Take Elliott Management, the most aggressive hedge fund holdout both in and out of court. It's spent the better part of a decade suing Argentina to get it to settle for more. And when that's failed, it's turned to less, well, conventional methods to bring them to the negotiating table. Back in 2012, Elliott actually got Ghana to seize an Argentinian boat as partial payment for what it said it was owed. But even this strong-arm tactic wasn't strong enough to make Argentina any more cooperative. The boat was eventually released without a deal.
5. But now the holdouts might finally have what they need to make Argentina pay up: a New York judge. See, in 2012, Judge Thomas Griesa ruled that the holdouts were right about pari passu: Argentina couldn't pay the exchange bonds without paying the holdouts, too. Now, if that was all he'd said, Argentina could have continued to ignore it consequence-free. But there was more. Griesa also declared that if Argentina didn't start paying the holdouts, any financial institution that helped it pay the exchange bonds would be in contempt. In other words, Griesa would prevent Argentina from paying anyone.
That left Argentina with a choice: It could either pay the holdouts, or it could default on the exchange bonds even though it was able and willing to pay them.
6. Argentina chose default. There were billions of reasons to do so. It owes all the holdouts a total of about $15 billion, and paying that could create hundreds of billions of new obligations. That's because the exchange bonds have "RUFO" (Rights-Upon-Future-Offers) clauses that, until the end of this year, promise them whatever the holdouts get.
This is a lose-lose-lose situation. The holdouts aren't happy, because they still aren't getting paid. The exchange bondholders aren't happy, because now they aren't getting paid either.

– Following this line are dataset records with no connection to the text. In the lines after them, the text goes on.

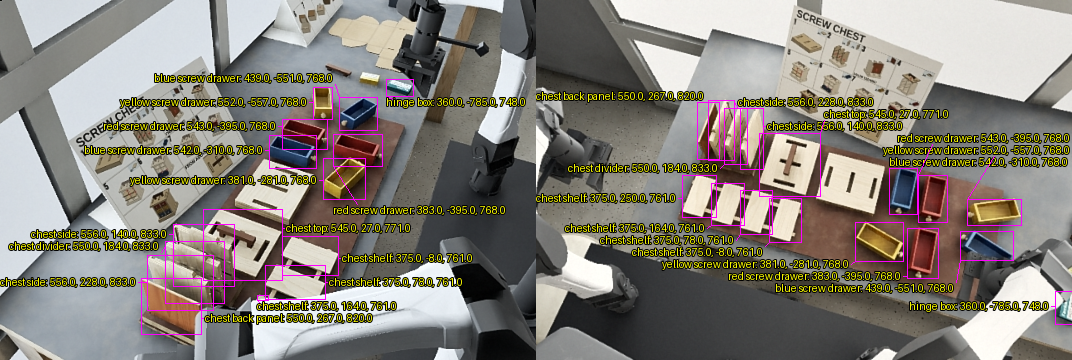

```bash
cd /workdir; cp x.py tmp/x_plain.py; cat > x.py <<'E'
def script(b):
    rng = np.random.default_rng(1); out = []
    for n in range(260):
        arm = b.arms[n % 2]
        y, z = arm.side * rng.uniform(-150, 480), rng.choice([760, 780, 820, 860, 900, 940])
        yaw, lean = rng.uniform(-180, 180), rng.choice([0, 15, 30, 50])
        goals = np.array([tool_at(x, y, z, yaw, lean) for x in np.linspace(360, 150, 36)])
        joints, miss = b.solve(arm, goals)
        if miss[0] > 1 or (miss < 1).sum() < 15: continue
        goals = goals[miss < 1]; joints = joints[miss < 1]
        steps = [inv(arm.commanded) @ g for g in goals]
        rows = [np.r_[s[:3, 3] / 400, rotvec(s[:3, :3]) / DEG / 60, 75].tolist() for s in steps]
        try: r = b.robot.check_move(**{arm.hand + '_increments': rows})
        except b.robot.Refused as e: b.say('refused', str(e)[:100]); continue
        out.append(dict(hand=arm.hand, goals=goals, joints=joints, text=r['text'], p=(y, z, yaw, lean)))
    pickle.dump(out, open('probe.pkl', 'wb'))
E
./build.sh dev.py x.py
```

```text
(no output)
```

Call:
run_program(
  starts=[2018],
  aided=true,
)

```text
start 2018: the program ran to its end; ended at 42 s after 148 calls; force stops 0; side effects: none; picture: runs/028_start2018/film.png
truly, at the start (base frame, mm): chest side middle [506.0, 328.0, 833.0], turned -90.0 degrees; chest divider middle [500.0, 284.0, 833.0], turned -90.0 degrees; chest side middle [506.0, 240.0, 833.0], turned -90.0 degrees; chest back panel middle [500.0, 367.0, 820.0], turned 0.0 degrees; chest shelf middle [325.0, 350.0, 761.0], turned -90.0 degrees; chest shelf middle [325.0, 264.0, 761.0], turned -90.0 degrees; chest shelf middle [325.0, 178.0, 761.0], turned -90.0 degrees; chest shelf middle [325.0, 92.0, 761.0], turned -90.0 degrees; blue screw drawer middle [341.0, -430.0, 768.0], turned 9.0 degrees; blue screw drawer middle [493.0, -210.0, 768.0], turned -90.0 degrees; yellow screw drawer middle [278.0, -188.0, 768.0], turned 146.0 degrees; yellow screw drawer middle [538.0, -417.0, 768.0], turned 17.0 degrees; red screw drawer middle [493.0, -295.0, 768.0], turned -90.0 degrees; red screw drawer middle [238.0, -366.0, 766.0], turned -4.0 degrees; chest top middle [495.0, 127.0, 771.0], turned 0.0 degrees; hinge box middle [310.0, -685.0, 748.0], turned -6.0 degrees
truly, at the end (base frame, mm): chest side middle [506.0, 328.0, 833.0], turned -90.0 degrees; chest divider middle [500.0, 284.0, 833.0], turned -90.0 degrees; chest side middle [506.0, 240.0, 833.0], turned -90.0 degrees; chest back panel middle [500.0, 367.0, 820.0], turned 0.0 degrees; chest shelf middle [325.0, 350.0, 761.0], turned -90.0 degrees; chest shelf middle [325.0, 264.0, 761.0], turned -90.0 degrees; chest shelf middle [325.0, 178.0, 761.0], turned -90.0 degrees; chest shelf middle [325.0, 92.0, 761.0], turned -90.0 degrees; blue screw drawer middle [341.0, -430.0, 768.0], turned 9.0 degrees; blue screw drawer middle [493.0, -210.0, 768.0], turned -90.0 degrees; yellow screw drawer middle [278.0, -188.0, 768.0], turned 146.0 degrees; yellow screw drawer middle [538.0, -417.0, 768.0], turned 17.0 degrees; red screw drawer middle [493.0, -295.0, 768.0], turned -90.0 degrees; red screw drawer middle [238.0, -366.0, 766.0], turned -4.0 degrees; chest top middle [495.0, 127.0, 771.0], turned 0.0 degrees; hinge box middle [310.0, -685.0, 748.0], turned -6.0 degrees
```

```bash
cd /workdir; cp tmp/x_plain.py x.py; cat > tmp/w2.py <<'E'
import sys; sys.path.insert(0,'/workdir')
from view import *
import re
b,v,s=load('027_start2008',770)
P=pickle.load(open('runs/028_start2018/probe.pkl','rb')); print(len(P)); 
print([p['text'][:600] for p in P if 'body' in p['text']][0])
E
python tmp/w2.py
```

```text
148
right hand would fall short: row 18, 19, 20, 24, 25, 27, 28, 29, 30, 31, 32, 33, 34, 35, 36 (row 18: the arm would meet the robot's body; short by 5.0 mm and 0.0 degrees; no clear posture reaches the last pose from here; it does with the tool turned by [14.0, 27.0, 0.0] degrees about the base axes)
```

And Argentina isn't happy, because it was forced into a default it didn't want—though, at this point, it can't really suffer any reputational damage.
7. There are two ways this can end: a deal with the holdouts or a deal with the exchange bondholders. In the first case, the holdouts would get some kind of (maybe backdoor) settlement, and the exchange bondholders would agree to waive their RUFO rights, which some have already offered to do. In the second, the holdouts would get nothing, and the exchange bondholders would agree to another exchange, this time for bonds set up exclusively in Argentina—outside Judge Griesa's reach.
Or maybe it never ends.
This is probably the dumbest default in history. As Felix Salmon points out, it might have actually made the exchange bonds worth more. That's because Argentina will—presumably—pay them in full at some point, but, in the meantime, the bonds are earning 8 percent interest on the missed payments. It's a nice Seinfeldian touch for a fight that only he could love: it's about nothing. Well, almost nothing. It's about whether Argentina or Elliott Management will get a few billion dollars. And that's it. Argentina's economy is already in recession, and probably won't get much worse. It'll be fine—which for them means lots of inflation—either way. So will other countries, which now have collective action clauses in their debt to prevent these kind of pari passu cases.
At this rate, Argentina really might default on its debt everyday—at least for awhile. Giddy up.